Professor Austin’s warning is made in a paper due to be presented at the First International Research Conference on the Cyber Storm in Canberra next week, an event attended by a range of global experts and Major General Marcus Thompson, the ADF’s Head of Information Warfare.
Crucially, the paper argues that the risk management strategies used by businesses in peace are “irrelevant” in war. The wartime threat posed by adversary cyber capabilities will be multi-vector, multi-wave, multi-locality, involve civil and military targets, affect intended and unintended targets, and accompany social media operations. Whilst governments are aware of this threat, Austin argues that we are insufficiently prepared to meet “such complex, multifaceted onslaughts on a rolling basis over protracted periods.”
The report uses the word ‘blitzkrieg’ to highlight the fact that cyber capabilities are, alongside EW, the only weapons that can be delivered almost instantly “at all levels of command” and onto civil targets such as power stations and dams. This necessitates the need for cyber civil defence alongside traditional civil defence tasks including evacuations, shelter and blackout management, decontamination, and others; a need that is, on the whole, unmet.
Austin puts forth a hefty list of gaps in national preparedness for cyber blitzkrieg, including: planning and documentation, private/public planning, decision-making tech, information sharing, situational awareness, communications, legal, education, and many more. The long list of gaps creates a long list of policy recommendations, including the formation of task forces, a Cyber Civil Corps, a National Cyber War College, “at least one” civil defence research centre, elevating resilience spending by up to 1000 per cent, and others.
“It has become quite clear that none of the four main actor sets (government, military, private sector, or universities) can rise to any of the challenges by acting in isolation,” Austin argues. “The problem set almost certainly needs new energy, new vision, and a new paradigm.

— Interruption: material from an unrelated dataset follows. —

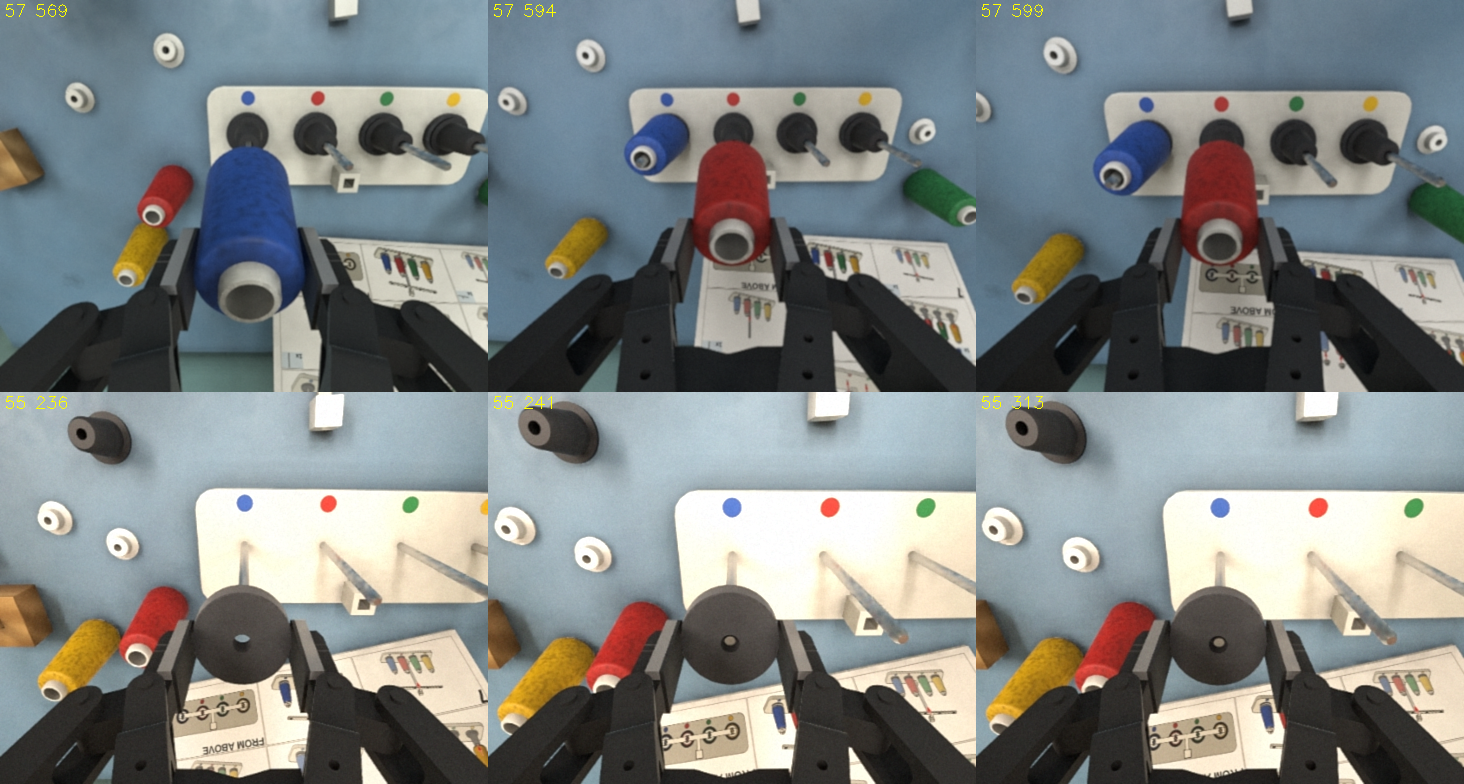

“Change will need to be driven through a new institutional centre of gravity that is multi-stakeholder.”
In short, competition in cyberspace is escalating – an observation that will come as no surprise to readers. It is the scale of capabilities, however, on which Austin sheds light. The US has announced the legality of targeting power stations and dams in wartime, presumably by cyber means; Russia has attacked critical infrastructure in Ukraine and elsewhere; and the UK has revealed that it is prepared to black out Moscow by cyber means in a crisis. Other examples not listed in the report include the famous Stuxnet attack on Iranian nuclear infrastructure and the WannaCry ransomware attack that hit Britain’s NHS.
“An increasing number of states now accept that cyber civil defence is not only a necessity, but also that it is achievable,” Austin concludes. “Yet few countries have set in place the mechanisms… let alone provide their citizens, stakeholders and partners with a narrative that can explain the difficulties and complexity of the task.”